Цель работы испытателя – выявить у машины недостатки, чтобы их устранить, и выдать вертолет тому, кто его будет использовать, отвечающим тем требованиям, которые к нему предъявляются. То есть, если машина должна стрелять, то должна стрелять точно, быть живучей на поле боя и уметь обороняться.

Я останусь где-то рядом

Сейчас я принимаю участие в испытаниях вертолета, который, в первую очередь, предназначен для военных нужд, а также используется как учебный вертолет для курсантов училищ.

Кроме того, он может транспортировать грузы, использоваться для разведки, для перевозки людей, их поиска и спасения.

Во время службы на Дальнем Востоке мне не раз приходилось участвовать в спасательных операциях. Запомнился один случай, о котором, кстати, когда-то писали в газетах.

Я был командиром экипажа. Мы летели на поиски пропавшего школьника.

Расскажу подробнее: два пятнадцатилетних мальчишки в заливе в марте месяце ловили гребешков, перебираясь со льдины на льдину. Лед тронулся. Один успел вернуться на берег, а другой не смог. Его утащило за двое суток практически в открытое море.
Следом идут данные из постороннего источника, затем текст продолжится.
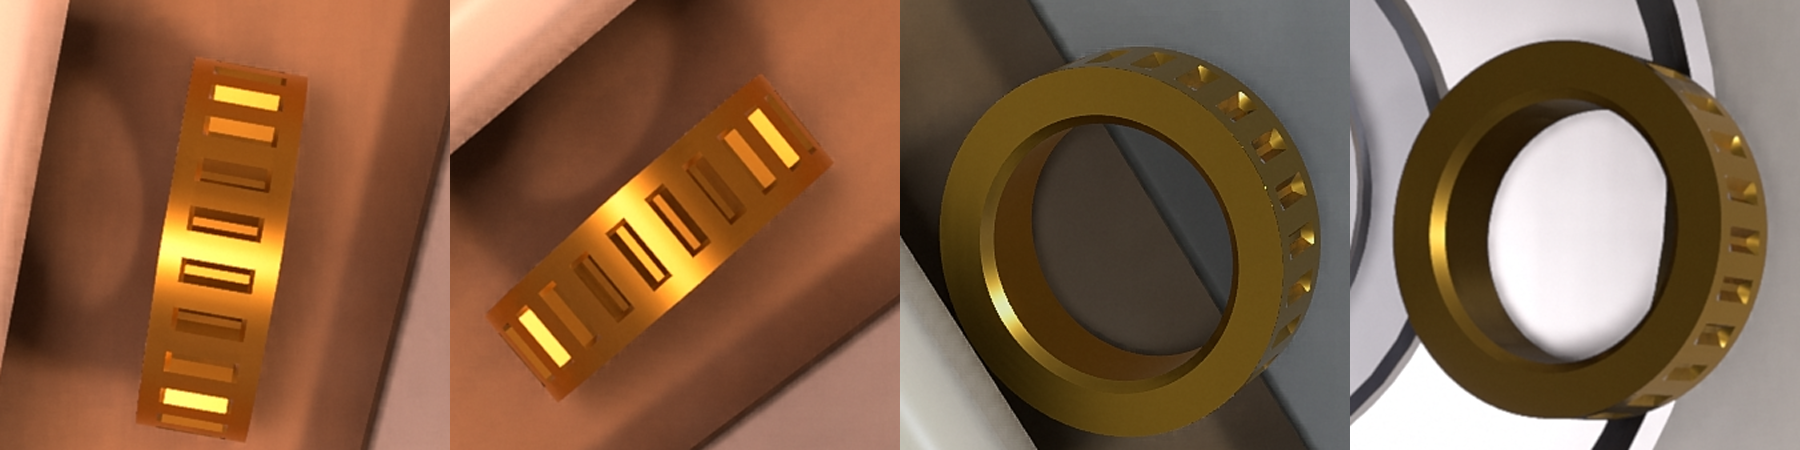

Мы его искали очень долго. Спускались к каждой тени на льдинах, но все время обманывались – оказывалось, что это – тюлени.

После множества неудачных попыток прозвучала команда: «Поиск завершить».

У нас был лимит и по топливу, и по времени, надо было возвращаться обратно. Но мы с экипажем посоветовались и решили, что еще несколько раз обойдем вокруг.

Никаких подвигов! Просто, когда садишься на спасательный вертолет, психология меняется: ты должен спасти.

И мы нашли его на последней льдине, дальше было открытое море. Ребята-водолазы подняли мальчика на борт без сознания, мы сразу передали его врачам, но, к сожалению, в больнице ему ампутировали обе ноги, они были обморожены. Потом мы всем экипажем навещали его в больнице.

А позднее один из корреспондентов местной газеты написал, что экипаж якобы требовал с родственников спасенного ребенка денежное вознаграждение. Было очень обидно и противно.

…Настанет время, когда я перестану летать. Морально я готов к этому. Потому что у нас многое зависит от здоровья. А здоровье, как известно, не купишь. Значит, буду «пенсионерить». Но, если честно, я хотел бы оставаться где-то рядом – возле авиации. Пусть, на земле, но где-то рядом.